Some examples of the optimizations which can be made through high-quality data are:
- Placing the injectors in the correct spot the first time vs. having to re-align the producer injector pairs because of poor or absent data
- Starting with the correct well spacing vs. having them too far apart or too close together
- Placing infill locations in the correct spot to ensure economic wells
There are many beneficial results you can expect when deploying a real-time downhole monitoring system to many different areas of your operation. Below are just a few that you can expect to see as it related to capital costs:
- Optimized Infill drilling locations = Reduced capital
- Optimized injector/producer alignment = Reduced capital and increased EUR
Below is a graphical representation of the calculated well count reduction (which correlates directly to capital cost reduction) required to pay for a permanent downhole monitoring system in just one year.
Well Count Reduction For A Full Field Development To Pay For Permanent Downhole Monitoring
Calculations provided by Blaine Pike -Petroleum Engineering Consultant
For a USD $50,000 monitoring system on a 100 well field development with a cost of USD $2,000,000 per well, we need a reduction of only 2.5 wells to break even on the cost of downhole monitoring systems for the entire field within only 12 months. Not only is this example very easily achievable, but after the initial 12 months, everything else is just money in the bank! And this is when only considering the single benefit of reduced capital costs, not any of the other significant benefits such as increased production and EUR, reduced workovers, etc…
Another way of looking at this is if you can re-evaluate the well spacing after analyzing the reservoir data and change from 100 meters to 125 meters in well spacing this can result in a 19% reduction in the well count of a 100 well field plan! And that is not just reducing the number of wells to save on upfront costs, this will both optimize production and maximize EUR making the development less expensive upfront, and more profitable in the long run!
In the first example, only a 2.5% reduction is needed to break even on the cost of a USD $50,000 downhole monitoring system in one year when only considering capital savings. This alone is very achievable! However, say if we were to double the cost of the well to USD $4,000,000, then the decrease in well count needed to break even on the downhole monitoring system is only 1.25%!
And as shown in the graph above, even for the most expensive systems costing around $100,000 each, only a 5% reduction in well count is needed to pay for a system in every well.
This alone would justify installing permanent real-time downhole monitoring systems in every new well to provide the pressure data to optimize well placement.
As you can see by the examples above, the size of the prize is too great not to try and capture it. The potential benefit of running a real-time downhole monitoring system is tremendous, all with a relatively small initial investment relative to the cost of developing the oilfield.
For a potential 100 well development with an average well cost of $4,000,000/well, a 19% reduction in well count by increasing well spacing from 100m to 125m results in $76MM potential capital savings.

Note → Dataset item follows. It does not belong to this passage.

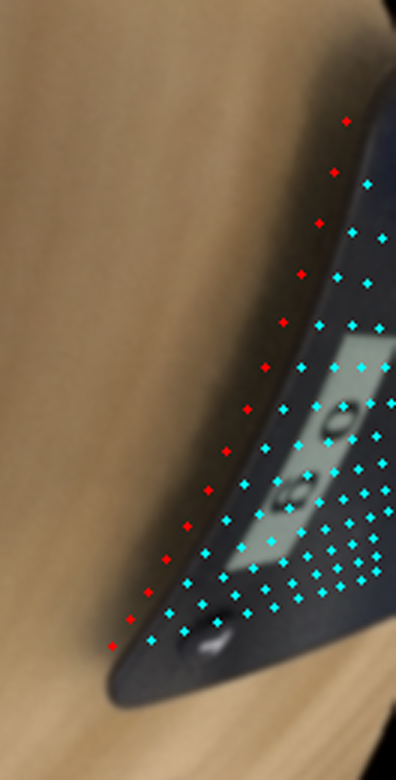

Below is a high-level overview of these economic calculations including the net capital savings of implementing real-time downhole monitoring:
Net Capital Savings Calculation
Total capital savings as a result of increasing well spacing from 100m to 125m, thus reducing well count by 19%:
(100 wells x 19%) x $4,000,000/well = $76,000,000
The maximum cost of installing a permanent downhole monitoring system in every well:
(100 wells x (100-19%)) x $100,000/well = $8,100,000
Net capital savings:
$76MM – $8.1MM = $67.9MM!!
We have been fortunate to see the many benefits of real-time downhole monitoring from our clients first hand and look forward to sharing more in our upcoming posts.